From universities to cities

The collaboration gives Broadwick Connect access to multidisciplinary expertise across engineering, AI, and IoT, while providing La Trobe with an opportunity to trial infrastructure that could set a new benchmark for campus safety.

Importantly, the campus environment mirrors the governance structures, safety protocols, and stakeholder complexity found in municipal settings – a critical factor in translating lessons from a university environment to city-scale deployment.

“Working in a real-world testbed has been invaluable,” says Broadwick Connect CEO Peter Self. “It provides the scale and diversity of data needed to properly validate our AI models, something that simply cannot be replicated in controlled laboratory environments.”

That validation has relevance well beyond Australia. International engagement, particularly in the Philippines, has already confirmed strong interest from local governments and national agencies seeking communication systems that remain operational during extreme events. Early proof-of-concept deployments are scheduled to begin in 2026.

Mr Esplin has long argued that resilience depends on shared responsibility, trust, and collaboration. “The line between government and the private sector should almost disappear in a crisis,” he says.
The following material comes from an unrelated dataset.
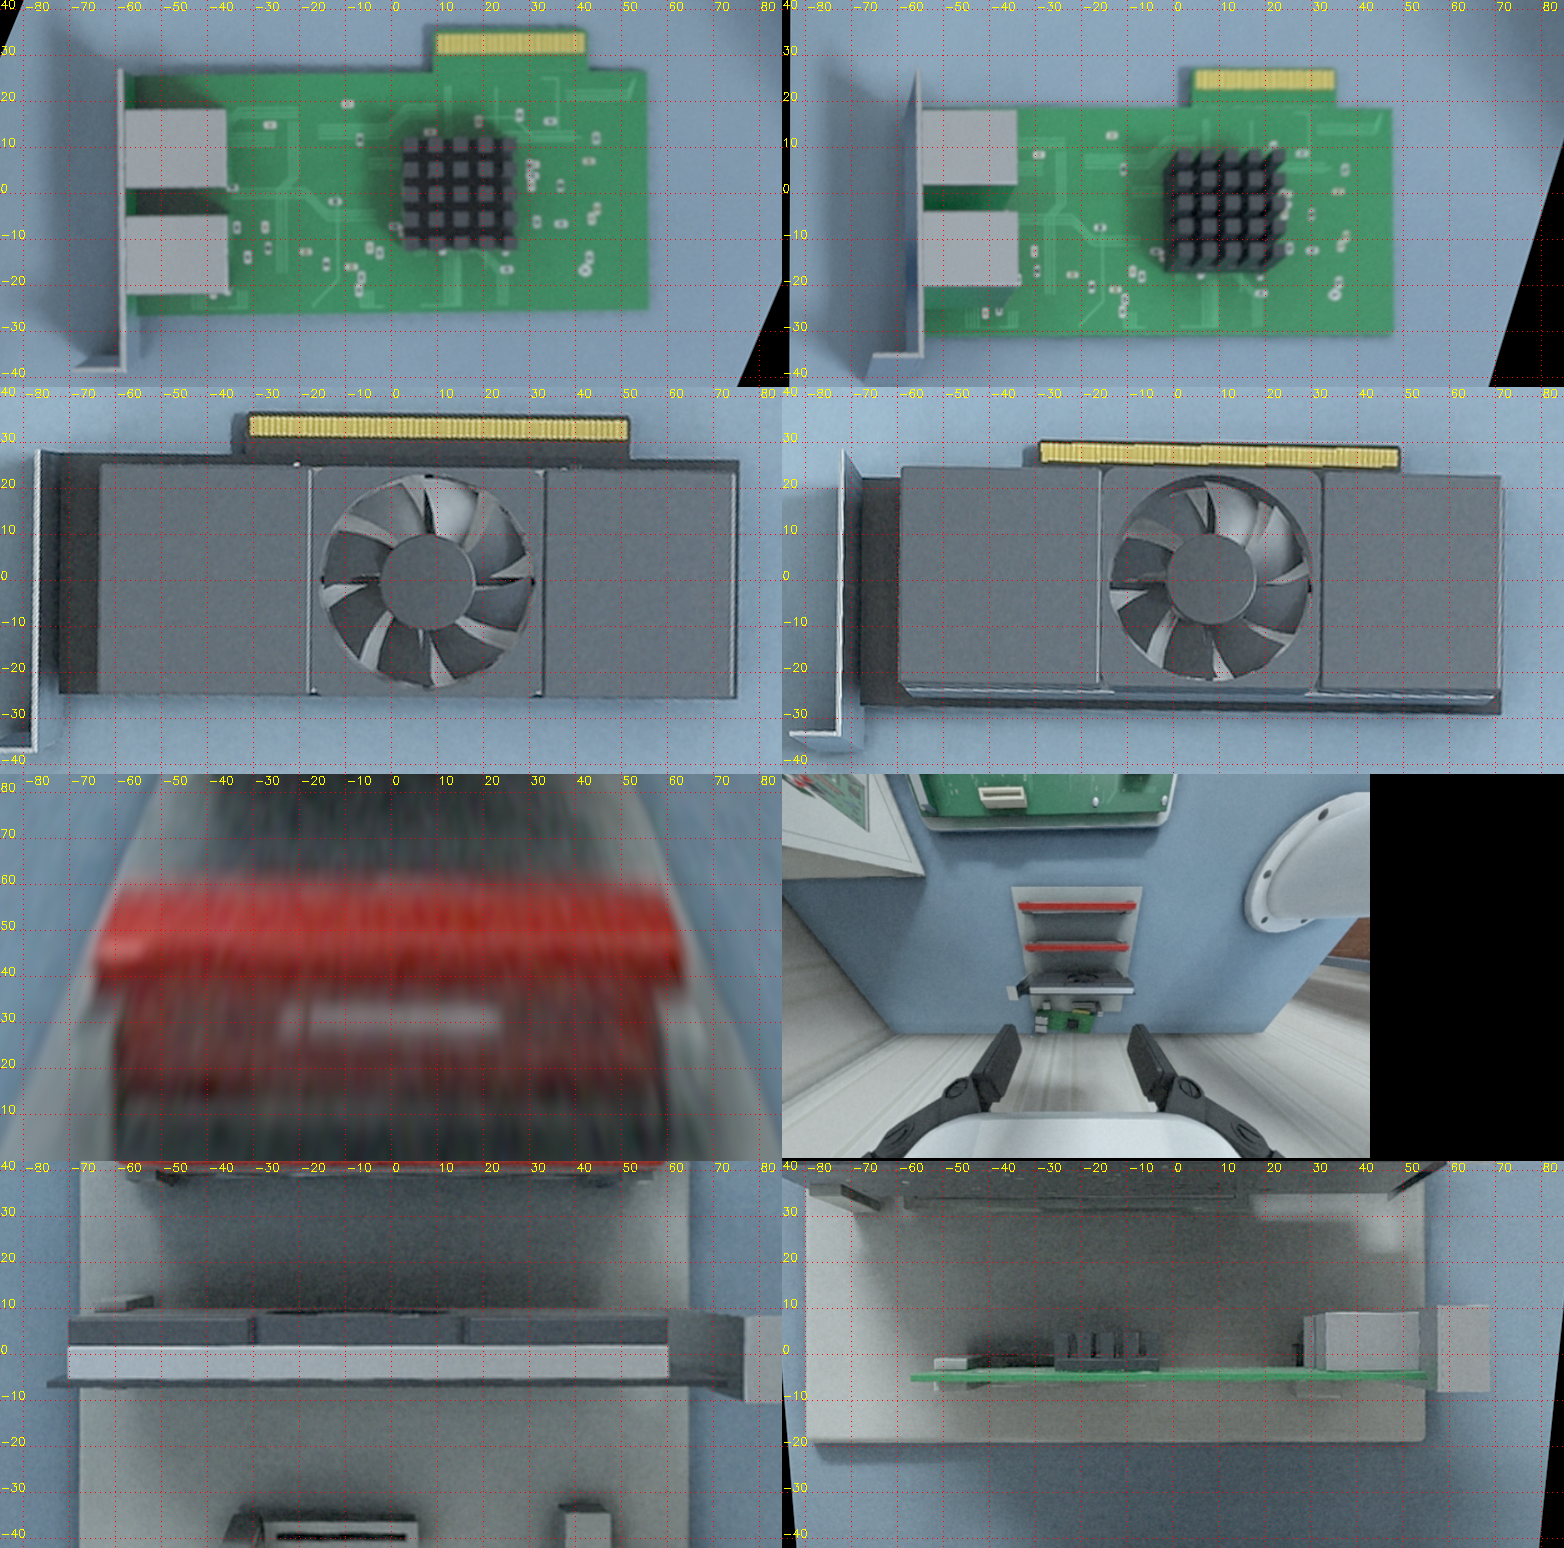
The value of the ICM partnership is as much about credibility as it is about technical capability. It provides the level of validation and risk reduction required for future municipal and national deployments, giving confidence that the system performs as intended in complex, real-world environments.

As climate-driven disasters become more frequent and more severe, the question facing governments and institutions is no longer whether new technology is possible, but whether it can be trusted to work under pressure. By treating a university campus as a proving ground, Broadwick Connect and ICM are answering that question with evidence rather than assumptions.